Hände reichen, Umarmungen, Tränen, tanzen – die nächsten Tage gehen wir die Nachbarschaft begrüßen – unglaublich viele altbekannte Menschen– schnell vergesse ich die Ewigkeit, die mich so lange von diesem wunderschönen Land getrennt hatte. Zwar spiegelt sie sich in so manchen Gesichtern wider und auch die Stadt Fria musste wirtschaftlich und ökologisch einiges einstecken – dennoch ist die Magie präsent.
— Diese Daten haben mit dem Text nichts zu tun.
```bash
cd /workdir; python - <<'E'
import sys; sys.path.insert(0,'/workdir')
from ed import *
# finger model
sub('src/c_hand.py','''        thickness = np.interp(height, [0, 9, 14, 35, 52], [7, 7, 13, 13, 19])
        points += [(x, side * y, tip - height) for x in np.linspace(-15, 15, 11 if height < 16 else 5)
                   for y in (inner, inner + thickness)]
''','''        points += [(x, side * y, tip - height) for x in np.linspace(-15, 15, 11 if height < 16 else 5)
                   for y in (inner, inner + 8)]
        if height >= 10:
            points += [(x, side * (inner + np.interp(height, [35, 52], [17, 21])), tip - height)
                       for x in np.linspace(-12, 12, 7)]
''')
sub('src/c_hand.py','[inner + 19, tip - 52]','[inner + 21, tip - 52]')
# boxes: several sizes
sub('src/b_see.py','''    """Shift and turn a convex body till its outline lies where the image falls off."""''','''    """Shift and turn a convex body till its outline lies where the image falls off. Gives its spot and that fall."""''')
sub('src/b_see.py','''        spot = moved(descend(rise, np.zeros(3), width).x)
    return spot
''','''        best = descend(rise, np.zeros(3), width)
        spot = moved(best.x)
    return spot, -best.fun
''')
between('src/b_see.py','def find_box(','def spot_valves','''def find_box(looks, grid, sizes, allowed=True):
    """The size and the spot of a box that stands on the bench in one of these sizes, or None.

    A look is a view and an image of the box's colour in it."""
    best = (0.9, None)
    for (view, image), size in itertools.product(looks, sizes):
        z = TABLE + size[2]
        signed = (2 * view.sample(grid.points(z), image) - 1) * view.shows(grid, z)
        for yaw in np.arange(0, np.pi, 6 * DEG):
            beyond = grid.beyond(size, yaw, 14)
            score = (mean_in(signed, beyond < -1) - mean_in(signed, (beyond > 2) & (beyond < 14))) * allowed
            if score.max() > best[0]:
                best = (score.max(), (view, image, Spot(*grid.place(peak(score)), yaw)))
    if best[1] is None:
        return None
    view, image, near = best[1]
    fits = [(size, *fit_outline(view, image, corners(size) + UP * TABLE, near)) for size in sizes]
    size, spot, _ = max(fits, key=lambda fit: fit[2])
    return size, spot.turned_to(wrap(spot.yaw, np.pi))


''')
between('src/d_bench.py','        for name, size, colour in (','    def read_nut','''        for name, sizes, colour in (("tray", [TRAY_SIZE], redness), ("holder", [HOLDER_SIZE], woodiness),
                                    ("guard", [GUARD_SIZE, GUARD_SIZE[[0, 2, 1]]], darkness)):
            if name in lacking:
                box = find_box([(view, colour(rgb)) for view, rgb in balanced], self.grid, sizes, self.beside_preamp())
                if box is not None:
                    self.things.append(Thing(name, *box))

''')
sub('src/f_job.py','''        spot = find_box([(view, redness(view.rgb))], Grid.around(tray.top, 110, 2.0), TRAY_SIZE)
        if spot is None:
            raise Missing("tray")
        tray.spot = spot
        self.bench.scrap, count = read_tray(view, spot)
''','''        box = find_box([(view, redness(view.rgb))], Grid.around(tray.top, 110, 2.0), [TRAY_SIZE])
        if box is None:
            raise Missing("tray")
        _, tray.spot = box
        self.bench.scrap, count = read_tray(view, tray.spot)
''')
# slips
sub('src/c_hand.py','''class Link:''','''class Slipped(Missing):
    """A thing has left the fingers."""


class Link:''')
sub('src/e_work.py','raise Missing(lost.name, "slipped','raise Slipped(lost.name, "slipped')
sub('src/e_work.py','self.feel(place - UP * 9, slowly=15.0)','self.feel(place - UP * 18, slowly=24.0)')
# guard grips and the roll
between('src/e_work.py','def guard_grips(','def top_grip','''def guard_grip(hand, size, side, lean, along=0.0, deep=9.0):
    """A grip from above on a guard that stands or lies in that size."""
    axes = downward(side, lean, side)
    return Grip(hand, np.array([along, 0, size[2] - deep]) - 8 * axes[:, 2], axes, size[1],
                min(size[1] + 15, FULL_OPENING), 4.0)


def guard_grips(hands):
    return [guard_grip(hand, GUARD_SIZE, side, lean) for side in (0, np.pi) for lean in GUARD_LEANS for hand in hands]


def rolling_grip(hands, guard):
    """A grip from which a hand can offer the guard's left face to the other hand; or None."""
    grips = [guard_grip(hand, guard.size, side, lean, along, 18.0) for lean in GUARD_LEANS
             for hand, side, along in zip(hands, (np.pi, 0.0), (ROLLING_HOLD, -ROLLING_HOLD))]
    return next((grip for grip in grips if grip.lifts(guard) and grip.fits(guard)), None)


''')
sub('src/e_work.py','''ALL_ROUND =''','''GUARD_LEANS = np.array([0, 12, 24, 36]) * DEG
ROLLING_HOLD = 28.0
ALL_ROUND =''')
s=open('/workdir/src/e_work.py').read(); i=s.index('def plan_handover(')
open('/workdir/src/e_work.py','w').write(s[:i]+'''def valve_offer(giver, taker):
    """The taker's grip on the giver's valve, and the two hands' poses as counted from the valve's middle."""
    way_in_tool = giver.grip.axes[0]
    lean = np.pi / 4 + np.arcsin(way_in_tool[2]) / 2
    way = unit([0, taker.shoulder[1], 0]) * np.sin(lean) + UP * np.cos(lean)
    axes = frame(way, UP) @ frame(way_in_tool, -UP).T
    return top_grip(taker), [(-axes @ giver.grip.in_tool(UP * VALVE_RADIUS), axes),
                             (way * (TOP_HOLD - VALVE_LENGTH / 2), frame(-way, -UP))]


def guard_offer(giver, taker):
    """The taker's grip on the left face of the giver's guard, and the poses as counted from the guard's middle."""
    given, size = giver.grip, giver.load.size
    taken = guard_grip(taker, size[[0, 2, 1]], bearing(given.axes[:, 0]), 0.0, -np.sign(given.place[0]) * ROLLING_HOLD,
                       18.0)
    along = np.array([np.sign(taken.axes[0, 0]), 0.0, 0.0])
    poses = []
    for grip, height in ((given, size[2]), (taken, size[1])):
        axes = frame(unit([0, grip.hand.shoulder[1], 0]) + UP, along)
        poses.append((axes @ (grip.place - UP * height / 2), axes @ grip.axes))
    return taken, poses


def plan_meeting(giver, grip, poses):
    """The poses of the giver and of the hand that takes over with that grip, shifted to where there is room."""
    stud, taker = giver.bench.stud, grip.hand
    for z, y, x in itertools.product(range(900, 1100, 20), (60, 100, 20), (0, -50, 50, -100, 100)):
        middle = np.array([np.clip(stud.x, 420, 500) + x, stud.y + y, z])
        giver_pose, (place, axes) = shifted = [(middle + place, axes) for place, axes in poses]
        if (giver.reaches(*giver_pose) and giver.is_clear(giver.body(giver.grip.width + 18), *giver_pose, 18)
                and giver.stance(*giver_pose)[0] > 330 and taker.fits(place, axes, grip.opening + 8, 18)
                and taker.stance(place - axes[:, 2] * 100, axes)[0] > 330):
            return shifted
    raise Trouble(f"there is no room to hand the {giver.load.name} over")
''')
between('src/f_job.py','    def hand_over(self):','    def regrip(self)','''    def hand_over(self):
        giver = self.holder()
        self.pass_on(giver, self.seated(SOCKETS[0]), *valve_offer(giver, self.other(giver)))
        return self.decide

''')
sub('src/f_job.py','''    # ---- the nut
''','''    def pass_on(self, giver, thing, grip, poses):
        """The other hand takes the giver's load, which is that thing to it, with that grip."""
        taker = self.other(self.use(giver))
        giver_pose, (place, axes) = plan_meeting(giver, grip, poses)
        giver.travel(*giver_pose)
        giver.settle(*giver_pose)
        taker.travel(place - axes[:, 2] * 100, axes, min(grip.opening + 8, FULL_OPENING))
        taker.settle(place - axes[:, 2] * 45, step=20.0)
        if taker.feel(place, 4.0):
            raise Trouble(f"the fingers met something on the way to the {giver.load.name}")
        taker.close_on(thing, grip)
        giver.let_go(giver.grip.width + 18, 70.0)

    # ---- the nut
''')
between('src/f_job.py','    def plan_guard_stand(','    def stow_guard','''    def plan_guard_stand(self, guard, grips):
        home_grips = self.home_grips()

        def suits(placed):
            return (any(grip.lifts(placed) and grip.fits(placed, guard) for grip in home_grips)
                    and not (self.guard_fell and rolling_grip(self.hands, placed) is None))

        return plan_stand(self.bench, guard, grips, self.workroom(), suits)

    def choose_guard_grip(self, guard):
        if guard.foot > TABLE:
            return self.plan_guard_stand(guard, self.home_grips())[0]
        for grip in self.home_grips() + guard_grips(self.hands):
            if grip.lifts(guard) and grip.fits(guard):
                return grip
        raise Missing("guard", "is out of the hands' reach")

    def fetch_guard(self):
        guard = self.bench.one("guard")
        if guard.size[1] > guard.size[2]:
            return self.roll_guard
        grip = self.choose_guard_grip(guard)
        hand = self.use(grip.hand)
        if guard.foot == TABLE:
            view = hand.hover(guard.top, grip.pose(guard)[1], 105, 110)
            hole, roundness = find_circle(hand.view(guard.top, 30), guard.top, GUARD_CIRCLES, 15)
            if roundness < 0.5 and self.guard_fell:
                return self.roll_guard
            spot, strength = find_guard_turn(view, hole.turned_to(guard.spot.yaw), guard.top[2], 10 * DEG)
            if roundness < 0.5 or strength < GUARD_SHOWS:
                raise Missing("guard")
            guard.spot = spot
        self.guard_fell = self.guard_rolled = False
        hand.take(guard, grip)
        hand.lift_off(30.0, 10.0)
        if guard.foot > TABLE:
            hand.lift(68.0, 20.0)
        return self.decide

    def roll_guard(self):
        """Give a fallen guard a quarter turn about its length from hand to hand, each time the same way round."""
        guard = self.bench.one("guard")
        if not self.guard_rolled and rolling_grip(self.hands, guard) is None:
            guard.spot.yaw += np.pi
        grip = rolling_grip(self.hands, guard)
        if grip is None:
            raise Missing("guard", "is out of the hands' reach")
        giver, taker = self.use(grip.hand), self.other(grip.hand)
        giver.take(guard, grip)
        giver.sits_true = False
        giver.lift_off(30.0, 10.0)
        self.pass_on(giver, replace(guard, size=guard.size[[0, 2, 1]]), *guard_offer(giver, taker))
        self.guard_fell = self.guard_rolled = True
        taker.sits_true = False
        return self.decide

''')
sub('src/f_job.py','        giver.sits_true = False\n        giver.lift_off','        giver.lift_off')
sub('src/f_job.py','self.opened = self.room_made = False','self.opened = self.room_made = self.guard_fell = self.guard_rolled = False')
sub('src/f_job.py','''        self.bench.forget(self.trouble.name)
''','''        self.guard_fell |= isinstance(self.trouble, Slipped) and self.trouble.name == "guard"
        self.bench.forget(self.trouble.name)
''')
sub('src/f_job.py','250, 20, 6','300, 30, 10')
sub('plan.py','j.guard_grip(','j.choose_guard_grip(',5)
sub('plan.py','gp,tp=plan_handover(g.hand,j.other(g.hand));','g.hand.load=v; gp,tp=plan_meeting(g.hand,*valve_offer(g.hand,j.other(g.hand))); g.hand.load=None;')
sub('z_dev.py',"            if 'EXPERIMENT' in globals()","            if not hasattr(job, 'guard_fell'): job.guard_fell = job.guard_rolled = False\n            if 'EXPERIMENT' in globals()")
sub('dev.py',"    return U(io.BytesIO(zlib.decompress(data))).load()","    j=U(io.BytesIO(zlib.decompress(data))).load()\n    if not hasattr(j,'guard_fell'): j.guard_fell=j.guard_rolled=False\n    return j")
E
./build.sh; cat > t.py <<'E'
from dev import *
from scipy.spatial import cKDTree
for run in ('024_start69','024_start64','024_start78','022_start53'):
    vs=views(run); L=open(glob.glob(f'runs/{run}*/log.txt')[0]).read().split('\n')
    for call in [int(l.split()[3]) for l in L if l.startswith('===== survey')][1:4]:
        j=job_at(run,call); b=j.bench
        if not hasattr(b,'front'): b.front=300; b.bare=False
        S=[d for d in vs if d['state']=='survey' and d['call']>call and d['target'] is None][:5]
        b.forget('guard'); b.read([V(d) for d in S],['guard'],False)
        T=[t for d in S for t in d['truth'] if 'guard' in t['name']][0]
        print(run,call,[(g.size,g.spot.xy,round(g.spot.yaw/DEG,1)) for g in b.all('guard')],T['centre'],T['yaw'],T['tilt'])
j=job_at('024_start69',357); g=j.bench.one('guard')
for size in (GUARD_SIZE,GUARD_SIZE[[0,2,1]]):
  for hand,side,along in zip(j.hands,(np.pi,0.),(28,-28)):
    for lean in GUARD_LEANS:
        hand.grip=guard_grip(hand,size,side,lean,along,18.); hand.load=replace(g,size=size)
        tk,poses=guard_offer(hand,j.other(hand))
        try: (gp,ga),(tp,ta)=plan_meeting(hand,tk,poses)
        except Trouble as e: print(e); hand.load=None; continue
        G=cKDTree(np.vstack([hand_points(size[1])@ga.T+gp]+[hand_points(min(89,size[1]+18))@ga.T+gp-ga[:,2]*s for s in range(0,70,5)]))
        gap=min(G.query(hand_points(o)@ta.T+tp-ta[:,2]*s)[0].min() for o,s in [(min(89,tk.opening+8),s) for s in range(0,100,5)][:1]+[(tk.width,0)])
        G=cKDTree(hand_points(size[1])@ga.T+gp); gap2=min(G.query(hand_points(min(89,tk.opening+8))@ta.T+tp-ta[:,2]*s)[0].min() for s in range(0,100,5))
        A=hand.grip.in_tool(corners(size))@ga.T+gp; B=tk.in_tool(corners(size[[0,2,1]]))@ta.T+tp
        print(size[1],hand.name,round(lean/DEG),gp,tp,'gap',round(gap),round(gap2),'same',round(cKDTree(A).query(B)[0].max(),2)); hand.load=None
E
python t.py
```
Sechs Wochen lang darf ich lernen, was Gemeinschaft bedeutet. Was es bedeutet sich Zeit für Menschen zu nehmen und dass ein soziales Leben die Fülle des menschlichen Daseins präsentiert. Ich fühle mich Zuhause. Auf den Straßen Frias stoppe ich alle paar Meter, um Bekannte zu begrüßen. Wir machen Witze, fragen nach der Familie und verabschieden uns mit: ‘En djoni si Allah djabi’ – ‘Bis ganz bald, wenn Gott es will.’“ – Matilda Kindima Bah, 2020
Die 22-jährige Agrarwissenschaft-Studentin Matilda Kindima Bah @bahkindima ist mit einer deutschen Mutter und einem guineischen Vater in Hannover aufgewachsen. Identitätsfragen haben sie in den letzten Jahren dazu bewegt, sich tiefer mit ihrer afrikanischen Herkunft auseinanderzusetzen. Momentan genießt sie den erstarkenden Zusammenschluss von (B)PoC’s in Berlin.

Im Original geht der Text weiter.